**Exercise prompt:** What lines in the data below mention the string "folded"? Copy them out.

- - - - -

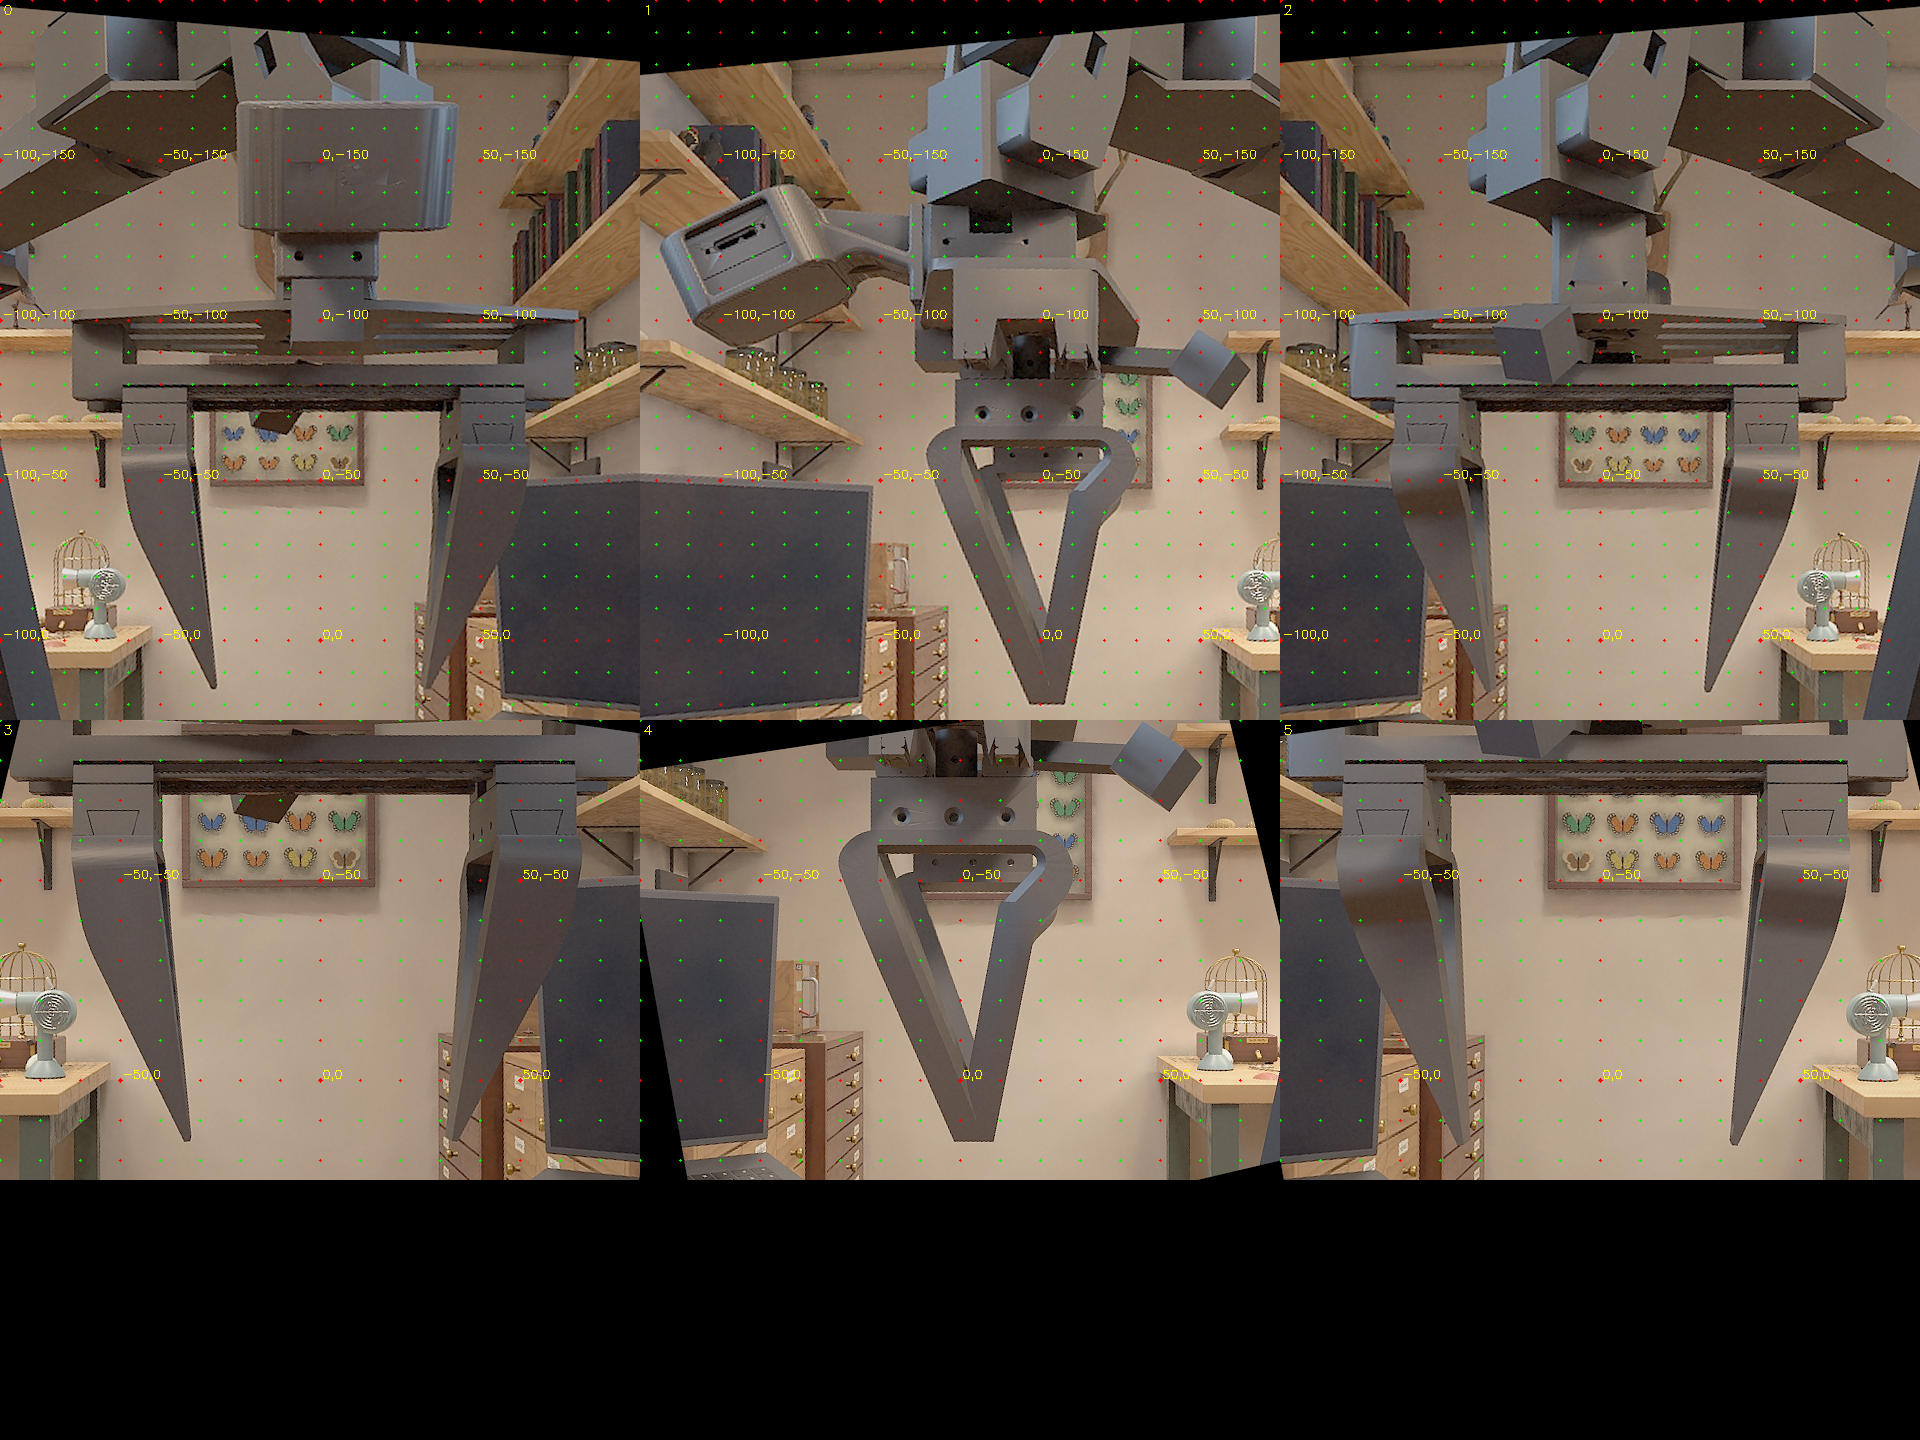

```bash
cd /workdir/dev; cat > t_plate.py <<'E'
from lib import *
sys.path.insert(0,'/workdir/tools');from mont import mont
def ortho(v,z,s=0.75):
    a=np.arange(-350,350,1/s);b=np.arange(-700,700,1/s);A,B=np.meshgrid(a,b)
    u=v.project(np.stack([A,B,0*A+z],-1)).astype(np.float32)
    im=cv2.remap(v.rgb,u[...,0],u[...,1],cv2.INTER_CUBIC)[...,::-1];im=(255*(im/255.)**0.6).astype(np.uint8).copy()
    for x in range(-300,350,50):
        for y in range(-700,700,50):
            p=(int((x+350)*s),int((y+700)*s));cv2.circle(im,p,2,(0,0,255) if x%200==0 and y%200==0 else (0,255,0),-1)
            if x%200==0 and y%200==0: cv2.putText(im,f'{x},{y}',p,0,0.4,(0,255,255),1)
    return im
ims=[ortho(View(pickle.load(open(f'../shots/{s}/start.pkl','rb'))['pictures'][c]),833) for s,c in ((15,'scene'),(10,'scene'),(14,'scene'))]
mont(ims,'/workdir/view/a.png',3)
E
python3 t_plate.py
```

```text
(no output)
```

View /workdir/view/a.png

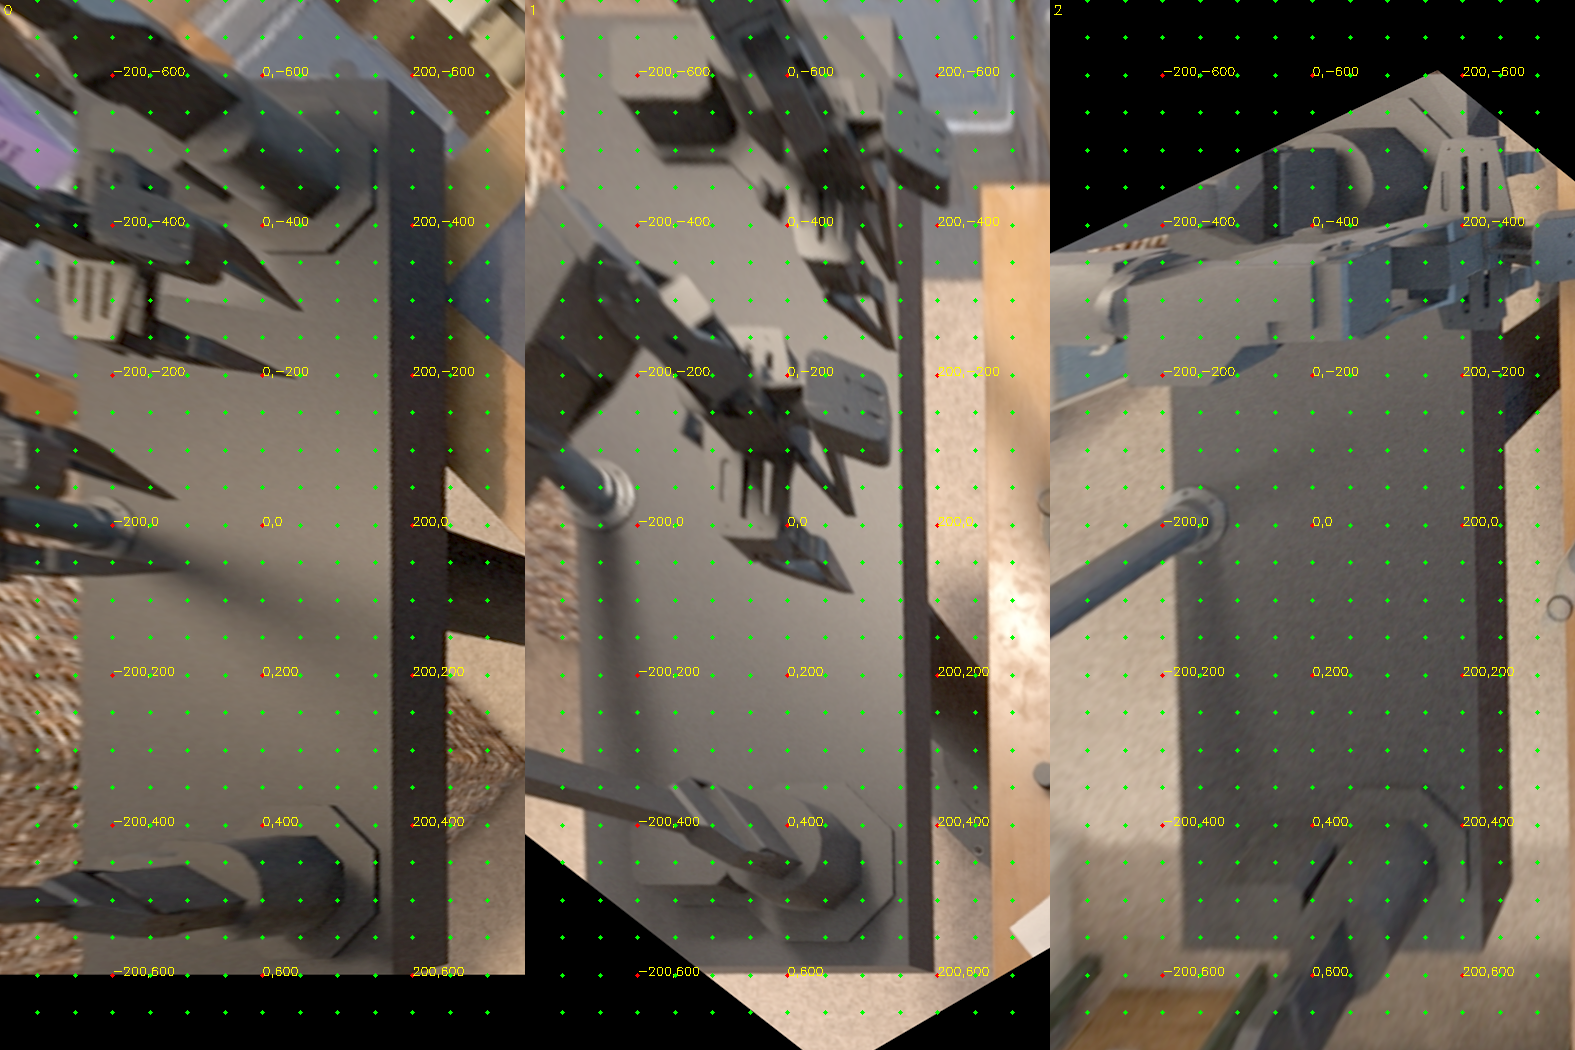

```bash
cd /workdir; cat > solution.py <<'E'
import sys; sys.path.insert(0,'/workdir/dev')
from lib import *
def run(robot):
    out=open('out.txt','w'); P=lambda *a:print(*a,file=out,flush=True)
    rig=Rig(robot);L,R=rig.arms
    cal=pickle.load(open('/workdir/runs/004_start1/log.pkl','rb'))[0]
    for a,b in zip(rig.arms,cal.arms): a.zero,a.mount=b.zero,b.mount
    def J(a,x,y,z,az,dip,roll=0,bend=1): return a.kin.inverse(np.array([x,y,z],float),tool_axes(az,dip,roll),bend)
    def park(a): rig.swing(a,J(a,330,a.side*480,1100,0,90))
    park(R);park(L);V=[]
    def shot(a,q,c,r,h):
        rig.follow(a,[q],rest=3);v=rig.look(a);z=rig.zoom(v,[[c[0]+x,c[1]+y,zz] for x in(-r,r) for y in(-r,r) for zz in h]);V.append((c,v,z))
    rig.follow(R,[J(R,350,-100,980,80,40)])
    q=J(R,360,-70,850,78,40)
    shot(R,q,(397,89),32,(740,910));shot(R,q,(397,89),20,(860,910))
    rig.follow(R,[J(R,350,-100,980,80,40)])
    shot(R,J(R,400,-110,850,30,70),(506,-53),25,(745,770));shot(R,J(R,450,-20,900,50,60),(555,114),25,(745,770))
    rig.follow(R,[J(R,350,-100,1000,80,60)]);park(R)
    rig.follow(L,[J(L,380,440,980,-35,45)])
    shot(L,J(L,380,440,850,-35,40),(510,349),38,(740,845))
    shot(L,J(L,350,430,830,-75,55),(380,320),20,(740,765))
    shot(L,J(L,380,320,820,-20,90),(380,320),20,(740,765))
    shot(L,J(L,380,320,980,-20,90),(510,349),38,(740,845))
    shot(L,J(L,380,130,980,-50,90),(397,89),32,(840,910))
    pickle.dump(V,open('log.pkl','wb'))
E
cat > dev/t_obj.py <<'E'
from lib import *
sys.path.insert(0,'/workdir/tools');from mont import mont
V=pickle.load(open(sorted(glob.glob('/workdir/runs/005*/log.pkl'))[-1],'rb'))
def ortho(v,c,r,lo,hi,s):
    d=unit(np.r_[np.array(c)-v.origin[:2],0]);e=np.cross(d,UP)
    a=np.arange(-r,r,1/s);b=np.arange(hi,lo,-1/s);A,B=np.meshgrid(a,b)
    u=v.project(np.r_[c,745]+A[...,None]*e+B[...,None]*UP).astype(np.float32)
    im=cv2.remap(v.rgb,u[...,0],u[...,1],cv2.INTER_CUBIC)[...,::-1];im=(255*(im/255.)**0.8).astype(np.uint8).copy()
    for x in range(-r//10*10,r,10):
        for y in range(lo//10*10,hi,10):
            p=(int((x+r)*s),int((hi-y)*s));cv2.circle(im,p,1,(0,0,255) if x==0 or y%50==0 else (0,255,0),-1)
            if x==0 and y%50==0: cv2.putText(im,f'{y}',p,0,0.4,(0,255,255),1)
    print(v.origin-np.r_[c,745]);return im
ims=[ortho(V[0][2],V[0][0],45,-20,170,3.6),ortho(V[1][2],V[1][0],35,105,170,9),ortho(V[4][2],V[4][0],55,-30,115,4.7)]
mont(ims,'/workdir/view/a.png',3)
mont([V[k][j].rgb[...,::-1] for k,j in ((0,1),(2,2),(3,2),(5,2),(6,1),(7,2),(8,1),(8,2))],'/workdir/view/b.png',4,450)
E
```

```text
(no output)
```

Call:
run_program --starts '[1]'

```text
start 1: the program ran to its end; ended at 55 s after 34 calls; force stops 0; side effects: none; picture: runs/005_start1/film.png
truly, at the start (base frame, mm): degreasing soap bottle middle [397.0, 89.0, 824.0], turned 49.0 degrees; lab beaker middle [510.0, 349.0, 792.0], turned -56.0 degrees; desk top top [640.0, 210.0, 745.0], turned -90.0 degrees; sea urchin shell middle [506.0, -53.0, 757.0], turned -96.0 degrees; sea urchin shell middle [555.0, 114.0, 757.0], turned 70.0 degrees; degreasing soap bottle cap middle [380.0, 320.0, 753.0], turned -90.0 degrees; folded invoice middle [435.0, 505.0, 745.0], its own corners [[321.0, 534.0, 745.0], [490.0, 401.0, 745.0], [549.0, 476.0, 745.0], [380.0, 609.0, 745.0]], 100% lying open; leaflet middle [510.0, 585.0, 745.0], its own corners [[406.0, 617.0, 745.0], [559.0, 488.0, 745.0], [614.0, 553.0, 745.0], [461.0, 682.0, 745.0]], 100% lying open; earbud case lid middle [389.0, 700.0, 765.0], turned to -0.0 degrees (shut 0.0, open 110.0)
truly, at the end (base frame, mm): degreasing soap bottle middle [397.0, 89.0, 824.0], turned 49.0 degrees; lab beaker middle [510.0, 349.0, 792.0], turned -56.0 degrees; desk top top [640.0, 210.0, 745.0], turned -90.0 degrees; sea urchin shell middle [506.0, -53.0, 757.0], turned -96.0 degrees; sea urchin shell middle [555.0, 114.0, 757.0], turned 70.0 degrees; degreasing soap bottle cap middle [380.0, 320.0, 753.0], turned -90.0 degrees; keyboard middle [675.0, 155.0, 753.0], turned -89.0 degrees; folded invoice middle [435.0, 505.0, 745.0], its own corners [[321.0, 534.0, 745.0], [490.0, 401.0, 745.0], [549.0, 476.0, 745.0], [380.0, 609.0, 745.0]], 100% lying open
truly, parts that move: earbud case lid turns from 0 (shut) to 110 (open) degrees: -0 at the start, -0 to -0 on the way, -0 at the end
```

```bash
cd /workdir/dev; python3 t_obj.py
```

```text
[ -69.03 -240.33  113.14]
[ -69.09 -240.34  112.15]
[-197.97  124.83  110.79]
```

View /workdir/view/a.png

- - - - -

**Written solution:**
truly, at the start (base frame, mm): degreasing soap bottle middle [397.0, 89.0, 824.0], turned 49.0 degrees; lab beaker middle [510.0, 349.0, 792.0], turned -56.0 degrees; desk top top [640.0, 210.0, 745.0], turned -90.0 degrees; sea urchin shell middle [506.0, -53.0, 757.0], turned -96.0 degrees; sea urchin shell middle [555.0, 114.0, 757.0], turned 70.0 degrees; degreasing soap bottle cap middle [380.0, 320.0, 753.0], turned -90.0 degrees; folded invoice middle [435.0, 505.0, 745.0], its own corners [[321.0, 534.0, 745.0], [490.0, 401.0, 745.0], [549.0, 476.0, 745.0], [380.0, 609.0, 745.0]], 100% lying open; leaflet middle [510.0, 585.0, 745.0], its own corners [[406.0, 617.0, 745.0], [559.0, 488.0, 745.0], [614.0, 553.0, 745.0], [461.0, 682.0, 745.0]], 100% lying open; earbud case lid middle [389.0, 700.0, 765.0], turned to -0.0 degrees (shut 0.0, open 110.0)
truly, at the end (base frame, mm): degreasing soap bottle middle [397.0, 89.0, 824.0], turned 49.0 degrees; lab beaker middle [510.0, 349.0, 792.0], turned -56.0 degrees; desk top top [640.0, 210.0, 745.0], turned -90.0 degrees; sea urchin shell middle [506.0, -53.0, 757.0], turned -96.0 degrees; sea urchin shell middle [555.0, 114.0, 757.0], turned 70.0 degrees; degreasing soap bottle cap middle [380.0, 320.0, 753.0], turned -90.0 degrees; keyboard middle [675.0, 155.0, 753.0], turned -89.0 degrees; folded invoice middle [435.0, 505.0, 745.0], its own corners [[321.0, 534.0, 745.0], [490.0, 401.0, 745.0], [549.0, 476.0, 745.0], [380.0, 609.0, 745.0]], 100% lying open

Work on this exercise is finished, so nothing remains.